Because there was conflicting testimony regarding whether and for what periods Applicant worked in a modified capacity, and there were no wage records in evidence, the WCAB concluded that the record was not sufficiently developed to determine the issue of Applicant’s entitlement to temporary disability for the entire period from 6/24/2009 to the present, as awarded by the WCJ. Accordingly, the WCAB remanded the matter to the trial level for further proceedings to develop the record on these issues.
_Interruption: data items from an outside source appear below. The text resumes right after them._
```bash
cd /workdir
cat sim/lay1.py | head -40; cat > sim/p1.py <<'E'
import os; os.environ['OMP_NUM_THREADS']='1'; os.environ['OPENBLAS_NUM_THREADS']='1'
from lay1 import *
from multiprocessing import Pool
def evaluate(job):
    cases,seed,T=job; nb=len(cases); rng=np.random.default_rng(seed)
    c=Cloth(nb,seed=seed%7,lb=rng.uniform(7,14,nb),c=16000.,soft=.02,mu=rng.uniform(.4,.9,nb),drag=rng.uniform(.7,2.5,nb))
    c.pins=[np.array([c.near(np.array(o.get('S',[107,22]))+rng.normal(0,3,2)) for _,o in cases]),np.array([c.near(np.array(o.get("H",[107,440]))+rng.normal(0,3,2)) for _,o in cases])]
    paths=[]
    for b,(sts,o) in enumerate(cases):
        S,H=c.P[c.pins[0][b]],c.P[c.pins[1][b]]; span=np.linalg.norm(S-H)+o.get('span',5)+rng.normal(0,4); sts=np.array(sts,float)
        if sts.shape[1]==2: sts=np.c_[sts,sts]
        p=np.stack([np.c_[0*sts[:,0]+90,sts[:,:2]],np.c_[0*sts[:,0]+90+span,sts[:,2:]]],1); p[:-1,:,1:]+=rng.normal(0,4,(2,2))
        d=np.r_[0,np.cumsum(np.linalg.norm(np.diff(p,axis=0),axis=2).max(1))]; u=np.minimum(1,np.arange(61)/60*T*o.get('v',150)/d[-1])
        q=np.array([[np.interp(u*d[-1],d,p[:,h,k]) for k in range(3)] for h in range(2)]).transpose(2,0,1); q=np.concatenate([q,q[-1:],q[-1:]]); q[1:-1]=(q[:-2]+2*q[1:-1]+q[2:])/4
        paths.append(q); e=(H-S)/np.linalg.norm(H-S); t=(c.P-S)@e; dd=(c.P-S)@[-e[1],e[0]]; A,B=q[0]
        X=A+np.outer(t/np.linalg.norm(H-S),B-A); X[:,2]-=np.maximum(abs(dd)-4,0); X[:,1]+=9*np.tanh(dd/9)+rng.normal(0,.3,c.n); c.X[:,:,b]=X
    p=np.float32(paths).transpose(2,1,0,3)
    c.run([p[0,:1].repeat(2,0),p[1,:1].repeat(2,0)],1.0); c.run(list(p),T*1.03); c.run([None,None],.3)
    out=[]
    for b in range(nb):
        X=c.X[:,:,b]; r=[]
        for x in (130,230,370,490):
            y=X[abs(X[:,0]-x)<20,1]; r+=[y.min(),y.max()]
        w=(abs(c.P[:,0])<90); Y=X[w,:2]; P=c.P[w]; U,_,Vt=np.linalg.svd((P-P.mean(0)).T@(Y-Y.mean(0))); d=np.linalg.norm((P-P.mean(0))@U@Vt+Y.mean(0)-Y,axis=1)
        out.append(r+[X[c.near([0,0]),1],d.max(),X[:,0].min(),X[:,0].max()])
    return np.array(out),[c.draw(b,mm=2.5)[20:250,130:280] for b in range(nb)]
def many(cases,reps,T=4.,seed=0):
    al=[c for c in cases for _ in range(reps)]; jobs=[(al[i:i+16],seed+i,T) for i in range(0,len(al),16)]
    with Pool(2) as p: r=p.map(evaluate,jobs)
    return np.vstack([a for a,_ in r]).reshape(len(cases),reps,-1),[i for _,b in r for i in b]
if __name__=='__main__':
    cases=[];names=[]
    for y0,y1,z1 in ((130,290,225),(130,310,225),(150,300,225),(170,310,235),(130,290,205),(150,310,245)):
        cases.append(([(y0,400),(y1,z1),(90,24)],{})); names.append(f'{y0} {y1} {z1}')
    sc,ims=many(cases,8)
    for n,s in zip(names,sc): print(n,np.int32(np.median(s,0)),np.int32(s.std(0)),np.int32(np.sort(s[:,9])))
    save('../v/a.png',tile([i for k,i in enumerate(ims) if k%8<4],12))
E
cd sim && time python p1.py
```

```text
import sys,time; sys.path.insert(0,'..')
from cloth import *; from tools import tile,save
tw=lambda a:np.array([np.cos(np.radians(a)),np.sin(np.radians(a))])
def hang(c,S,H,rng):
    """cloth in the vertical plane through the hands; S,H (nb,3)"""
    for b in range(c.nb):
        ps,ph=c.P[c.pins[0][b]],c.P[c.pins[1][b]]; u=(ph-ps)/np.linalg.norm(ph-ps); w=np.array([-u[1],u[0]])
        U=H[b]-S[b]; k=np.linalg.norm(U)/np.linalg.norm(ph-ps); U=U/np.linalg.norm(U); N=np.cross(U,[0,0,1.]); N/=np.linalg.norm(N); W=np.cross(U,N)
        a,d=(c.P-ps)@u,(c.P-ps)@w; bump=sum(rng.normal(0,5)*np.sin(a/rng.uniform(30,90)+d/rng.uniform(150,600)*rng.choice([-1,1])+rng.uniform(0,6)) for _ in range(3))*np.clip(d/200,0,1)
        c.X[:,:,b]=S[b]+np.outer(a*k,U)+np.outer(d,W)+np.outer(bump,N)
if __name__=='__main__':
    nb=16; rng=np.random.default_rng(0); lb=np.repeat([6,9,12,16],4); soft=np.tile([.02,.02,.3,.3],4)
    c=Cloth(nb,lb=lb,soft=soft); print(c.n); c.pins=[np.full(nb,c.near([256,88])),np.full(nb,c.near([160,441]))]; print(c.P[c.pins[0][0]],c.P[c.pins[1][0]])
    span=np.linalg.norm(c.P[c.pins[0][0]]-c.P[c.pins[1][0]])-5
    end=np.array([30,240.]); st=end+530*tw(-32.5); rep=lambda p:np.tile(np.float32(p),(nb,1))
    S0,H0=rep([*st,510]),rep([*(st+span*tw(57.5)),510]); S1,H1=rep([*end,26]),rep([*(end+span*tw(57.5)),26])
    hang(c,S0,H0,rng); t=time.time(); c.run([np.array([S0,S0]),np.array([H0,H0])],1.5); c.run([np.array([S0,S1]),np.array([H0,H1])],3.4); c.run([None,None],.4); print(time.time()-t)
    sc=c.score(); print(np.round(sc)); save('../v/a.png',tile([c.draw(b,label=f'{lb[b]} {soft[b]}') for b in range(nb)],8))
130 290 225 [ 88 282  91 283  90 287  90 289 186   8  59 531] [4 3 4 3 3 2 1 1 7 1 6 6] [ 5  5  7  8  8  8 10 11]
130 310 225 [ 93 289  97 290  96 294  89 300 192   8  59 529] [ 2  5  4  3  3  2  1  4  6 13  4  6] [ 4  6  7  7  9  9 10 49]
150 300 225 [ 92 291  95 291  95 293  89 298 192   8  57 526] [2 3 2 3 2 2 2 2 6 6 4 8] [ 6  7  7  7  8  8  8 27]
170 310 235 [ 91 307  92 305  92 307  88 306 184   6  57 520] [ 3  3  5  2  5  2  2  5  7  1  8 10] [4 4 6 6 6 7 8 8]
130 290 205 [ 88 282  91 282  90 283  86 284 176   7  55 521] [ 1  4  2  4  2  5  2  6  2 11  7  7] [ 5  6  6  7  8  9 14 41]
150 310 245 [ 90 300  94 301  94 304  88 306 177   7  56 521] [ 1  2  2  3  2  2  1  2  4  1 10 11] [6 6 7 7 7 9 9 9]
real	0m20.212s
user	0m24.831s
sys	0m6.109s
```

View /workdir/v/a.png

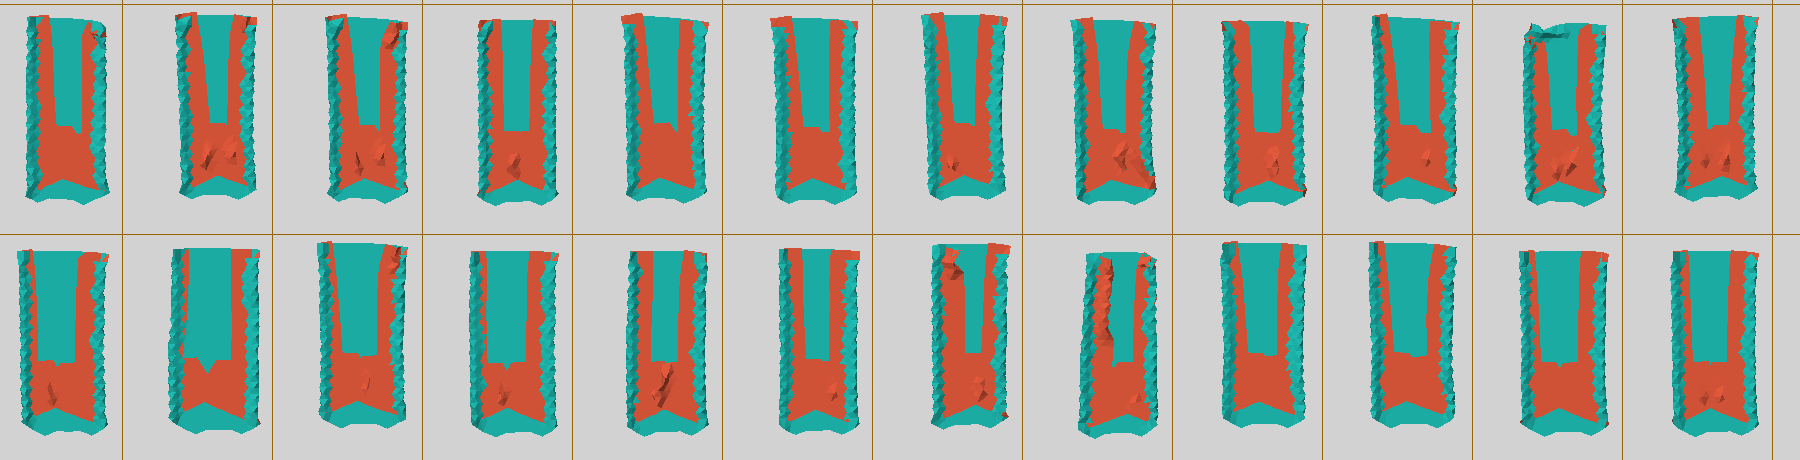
In conclusion, the panel here essentially concludes that to afford the illegal worker temporary partial disability in this setting would constitute a more extensive benefit than that available to a legal worker. The argument is that the legal worker would have to return to the modified duty position if offered and not just be entitled to receive his temporary disability. It will be interesting to see if the appellate courts adopt this panel’s extension of the equal protection analysis to the receipt of temporary partial disability.